PHOENIX, Ariz. – In a speech made on Oct. 25 President Joe Biden issued a public apology for the U.S. Government’s role in harmful Indian Boarding School policies.. The speech was made on the Gila River Indian Community Reservation in the presence of the tribe’s citizens, Secretary of the Interior Deb Haaland and the National Native American Boarding School Healing Coalition. Although the Biden Administration has made reconciliation efforts through an investigative report published in May 2022, this is the first time a formal apology has been issued.
The apology comes just under two weeks before the general election on Nov. 5. Arizona is currently a swing state, one that is closely divided in a tight presidential race. During the 2020 presidential race, the state was won by a less than one percent margin. This is significant because Native Americans make up five percent of the state’s population. It is also home to the largest federally-recognized tribe in the country, Diné Nation.
The U.S. Department of the Interior’s Federal Indian Boarding School Initiative Investigative Report, released in two volumes, details the horrors seen during the Indian Boarding school era. This includes 417 institutions, an inflation-adjusted $23.3 billion to fund these institutions and 973 confirmed children deaths at school sites. These systemic practices lasted over a century.
“I formally apologize as the President of the United States of America for what we did to the Native Americans, Native Hawaiins, Native Alaskans who attended the boarding schools, this is long, long overdue,” President Biden said. “Quite frankly there is no excuse that this apology took 50 years to make. The federal boarding school policy and the pain it has caused will always be a significant mark of shame, a blot on American history.”
President Biden noted that the boarding school era lasted even after the American Civil Rights Movement, the same era he began his career in politics.
Secretary Haaland gave remarks on the significant occasion. She is the first Native American woman to serve in the cabinet position of the department that was once responsible for the implementation of Indian Boarding School policies. This issue is one that is personal to Secretary Haaland; her grandparents were Indian Boarding School survivors.
“For decades this terrible chapter was hidden from our history books,” Haaland said. “My maternal grandparents were only eight years old when they were stolen from their communities and forced to live in a Catholic Boarding School until the age of 13. My great grandfather was also taken and sent by train thousands of miles away from our small village of Mesita. Many children like them never went back home. I mourn their passing alongside you.”
In spite of the federal government’s attempts to separate Indigenous children from their families and cultures, Haaland noted that the intended purpose to annihilate tribal culture failed.
Gila River Indian Community Governor Stephen Roe Lewis reflected on the significance of a sitting president issuing a public apology on the Indian Boarding School system.
“That era represents a painful time in our country’s history,” Governor Lewis said. “It affects our boarding school survivors and our families today. That period of our history is one that created generational trauma.”
“With the president’s words today and his actions before and since, we can begin the healing that will resonate far into the future.”
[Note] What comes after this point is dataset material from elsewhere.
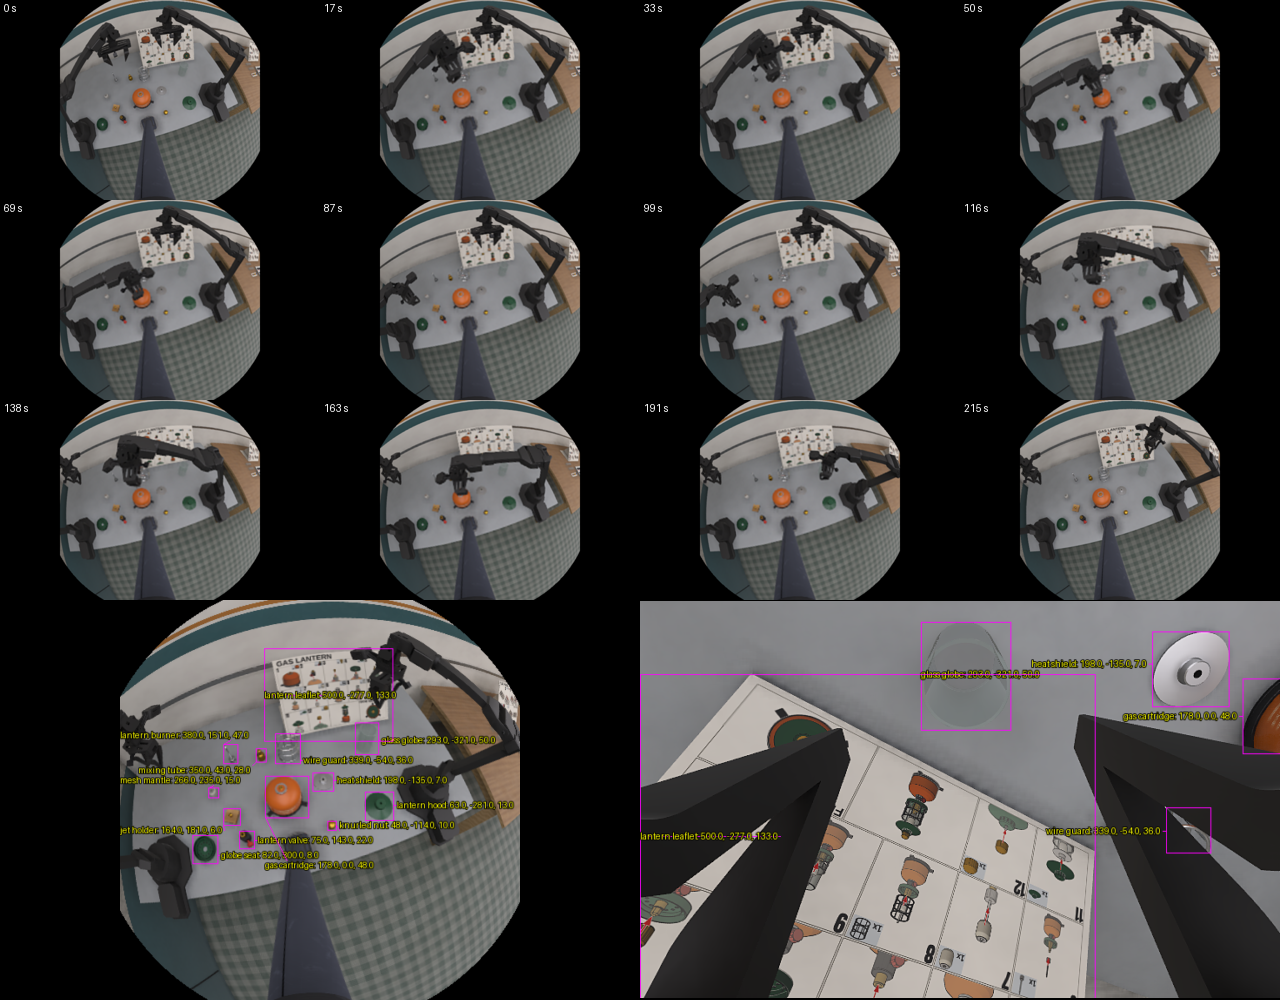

Leadership from tribal nations across the country released statements on President Biden’s apology and what it means to Indian Country. In a public response, Muscogee (Creek) Nation Principal Chief David Hill welcomed Biden’s apology, stating it is a step in the right direction moving forward.
“We accept and welcome the public apology from President Biden on behalf of the United States,” Chief Hill said. “It is a continuation of the healing process from the atrocities committed against Indigenous People at Indian Boarding Schools.”
“This act of accountability, coupled with the actions of the Department of the Interior in analyzing and studying this history is vital to the path we’re all on towards reconciliation.”
The Department of the Interior is currently working with the National Endowment for the Humanities and the Mellon Foundation to create an oral collection of first-person narratives from boarding school survivors. According to Haaland, her department is in talks with the Smithsonian Institution and the Library of Congress to develop educational resources and exhibitions to share the history of the federal Indian Boarding School System.